Le recueil ? Comment nommer autrement un ouvrage aux genres aussi divers que les sujets abordés – même si tous sont attachés par les liens du sommeil et des images qui le peuplent, ce sommeil  qui fait l’objet d’autant de définitions que, devine-t-on, de nuits passées à l’élucider, comme on passe sa vie à tenter de percer le mystère de la mort. Genres divers : journal nocturne, souvenirs fantasmés, essai cioranesque, conte merveilleux, nouvelle fantastique, fable morale, récit de rêve, jeu verbal, poésie versifiée, prose introspective, traduction… Le tout assorti d’un goût avéré pour les définitions, les inventaires, les listes, dans une tentative d’épuisement des significations : non seulement celles du grand sommeil noir et de ses accessoires, mais aussi celles de l’insomnie, d’où tout provient.

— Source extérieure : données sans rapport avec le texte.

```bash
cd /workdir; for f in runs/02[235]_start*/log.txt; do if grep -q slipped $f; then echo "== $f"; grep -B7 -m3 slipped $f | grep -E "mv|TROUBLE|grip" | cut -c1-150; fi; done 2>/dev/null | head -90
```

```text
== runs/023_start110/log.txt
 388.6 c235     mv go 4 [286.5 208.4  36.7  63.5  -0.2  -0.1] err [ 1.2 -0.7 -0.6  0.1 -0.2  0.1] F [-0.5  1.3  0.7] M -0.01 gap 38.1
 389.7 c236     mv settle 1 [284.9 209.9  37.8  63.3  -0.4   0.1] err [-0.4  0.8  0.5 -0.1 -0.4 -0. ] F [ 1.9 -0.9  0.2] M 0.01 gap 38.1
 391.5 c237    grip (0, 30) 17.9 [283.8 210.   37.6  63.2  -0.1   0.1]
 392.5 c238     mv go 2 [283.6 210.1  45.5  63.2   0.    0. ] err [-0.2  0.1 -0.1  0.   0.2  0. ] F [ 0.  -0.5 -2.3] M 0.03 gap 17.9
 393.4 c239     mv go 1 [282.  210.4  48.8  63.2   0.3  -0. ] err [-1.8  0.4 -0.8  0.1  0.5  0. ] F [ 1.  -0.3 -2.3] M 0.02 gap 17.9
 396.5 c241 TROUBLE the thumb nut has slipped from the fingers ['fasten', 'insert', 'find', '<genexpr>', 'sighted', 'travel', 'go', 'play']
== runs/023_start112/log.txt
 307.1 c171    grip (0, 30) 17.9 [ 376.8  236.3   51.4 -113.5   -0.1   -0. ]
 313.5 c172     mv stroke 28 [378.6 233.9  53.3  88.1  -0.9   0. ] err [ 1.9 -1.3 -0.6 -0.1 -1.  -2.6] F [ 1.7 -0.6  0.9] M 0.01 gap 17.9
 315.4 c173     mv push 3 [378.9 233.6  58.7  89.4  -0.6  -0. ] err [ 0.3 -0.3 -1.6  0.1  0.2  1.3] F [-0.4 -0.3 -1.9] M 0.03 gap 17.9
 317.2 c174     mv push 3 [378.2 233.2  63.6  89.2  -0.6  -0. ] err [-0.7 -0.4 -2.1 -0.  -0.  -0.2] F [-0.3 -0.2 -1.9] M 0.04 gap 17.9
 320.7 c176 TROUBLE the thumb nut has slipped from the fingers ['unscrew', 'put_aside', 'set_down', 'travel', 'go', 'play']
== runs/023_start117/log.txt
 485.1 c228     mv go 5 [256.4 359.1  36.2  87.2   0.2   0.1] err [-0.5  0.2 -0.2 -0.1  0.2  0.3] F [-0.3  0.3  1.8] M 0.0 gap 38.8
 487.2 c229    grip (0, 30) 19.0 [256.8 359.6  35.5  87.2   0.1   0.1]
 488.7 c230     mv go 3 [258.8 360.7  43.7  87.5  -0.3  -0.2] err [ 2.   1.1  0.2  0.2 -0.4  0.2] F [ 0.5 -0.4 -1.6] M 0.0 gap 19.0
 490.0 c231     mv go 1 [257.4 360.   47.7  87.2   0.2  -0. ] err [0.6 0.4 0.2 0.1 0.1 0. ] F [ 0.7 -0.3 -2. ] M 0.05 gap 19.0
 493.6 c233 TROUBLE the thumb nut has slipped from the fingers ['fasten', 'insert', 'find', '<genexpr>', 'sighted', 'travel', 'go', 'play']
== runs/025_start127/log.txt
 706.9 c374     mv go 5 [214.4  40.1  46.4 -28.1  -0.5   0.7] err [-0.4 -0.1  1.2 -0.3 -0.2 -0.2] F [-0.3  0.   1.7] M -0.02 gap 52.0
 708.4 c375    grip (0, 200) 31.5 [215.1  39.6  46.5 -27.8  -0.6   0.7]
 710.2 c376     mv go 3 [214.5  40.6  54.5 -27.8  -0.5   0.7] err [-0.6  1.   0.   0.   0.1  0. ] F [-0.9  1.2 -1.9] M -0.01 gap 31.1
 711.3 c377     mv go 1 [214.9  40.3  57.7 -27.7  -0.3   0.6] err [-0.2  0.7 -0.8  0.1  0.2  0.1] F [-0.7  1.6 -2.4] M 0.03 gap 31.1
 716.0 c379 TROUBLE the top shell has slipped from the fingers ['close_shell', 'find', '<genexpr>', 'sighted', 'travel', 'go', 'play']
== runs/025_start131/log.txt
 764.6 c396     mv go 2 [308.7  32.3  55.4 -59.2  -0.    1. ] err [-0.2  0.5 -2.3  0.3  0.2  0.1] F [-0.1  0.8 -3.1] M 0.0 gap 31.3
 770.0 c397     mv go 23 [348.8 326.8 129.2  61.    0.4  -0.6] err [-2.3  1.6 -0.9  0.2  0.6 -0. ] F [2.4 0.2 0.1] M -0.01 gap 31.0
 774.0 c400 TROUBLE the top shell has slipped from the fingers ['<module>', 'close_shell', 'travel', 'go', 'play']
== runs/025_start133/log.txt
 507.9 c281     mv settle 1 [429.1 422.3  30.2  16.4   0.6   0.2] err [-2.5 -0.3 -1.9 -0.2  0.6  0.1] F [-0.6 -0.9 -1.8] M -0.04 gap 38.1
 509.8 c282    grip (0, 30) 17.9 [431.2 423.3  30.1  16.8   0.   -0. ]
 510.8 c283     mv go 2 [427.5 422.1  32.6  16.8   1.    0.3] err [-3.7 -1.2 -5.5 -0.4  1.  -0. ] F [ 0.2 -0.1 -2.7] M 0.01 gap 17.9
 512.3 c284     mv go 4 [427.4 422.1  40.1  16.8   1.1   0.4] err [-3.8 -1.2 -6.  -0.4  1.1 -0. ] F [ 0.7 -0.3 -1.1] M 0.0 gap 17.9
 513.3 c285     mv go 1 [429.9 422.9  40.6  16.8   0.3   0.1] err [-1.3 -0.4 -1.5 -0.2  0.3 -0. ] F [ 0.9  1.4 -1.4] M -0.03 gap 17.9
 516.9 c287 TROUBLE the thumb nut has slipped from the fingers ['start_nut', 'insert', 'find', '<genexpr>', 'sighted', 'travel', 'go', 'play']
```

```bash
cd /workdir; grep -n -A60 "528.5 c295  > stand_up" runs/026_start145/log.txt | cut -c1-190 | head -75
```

La diversité générique s’assortit, comme on peut s’y attendre, d’une pluralité thématique. Surgissant des profondeurs de la vie nocturne, viennent nous faire signe, çà et là, un ange gardien, le vin vivant sa vie multiple, de beaux hommages (à Ben Corlaciu, écrivain, ami de la famille, à Enrique Vila-Matas…), des bribes d’existence quotidienne, et bien sûr de nombreuses résonances autobiographiques, où l’enfance, la Roumanie, « l’exil permanent » prennent une place discrète et émouvante. Résonances autobiographiques et, dirons-nous, autolinguistiques. Car le changement de langue, le « troc linguistique » est au cœur des textes. « Hormis quelques moments d’enchantement, le passage dans une autre langue est un exercice douloureux ».

Ce « journal de bord judicieusement déraisonnable » met en scène un « amour immodéré pour les mots » que Radu Bata fait abondamment partager à son lecteur. Vu de l’entre-deux-langues, le français se prête à la redécouverte, à la mise en perspective, aux effets d’assonances et d’allitérations, à l’« orage lexical », aux détournements, aux variations sémantiques et typographiques, dans une jubilation qu’entache à peine la désagrégation finale. Et le renouvellement de la langue s’assortit d’une intertextualité tout azimut : l’écriture est celle d’un grand lecteur, qui ne se prive pas de glisser la littérature universelle entre les lignes de son invention : allusions, citations, références, démarquage, parodie voire satire, tout y passe et beaucoup, sûrement, nous échappe.

Radu Bata, dont les publications précédentes (Fausse couche d’ozone, Le rêve d’étain) avaient déjà réjoui un public choisi, propose ici une réflexion en forme de puzzle, dans laquelle se livrent combat le pessimisme et la joie de vivre, la résignation et l’espoir, le cauchemar et l’utopie, le sommeil et la veille. Au bout du compte, le gagnant est le langage, cet « idiome intérieur » que l’auteur, généreusement, laisse à notre disposition.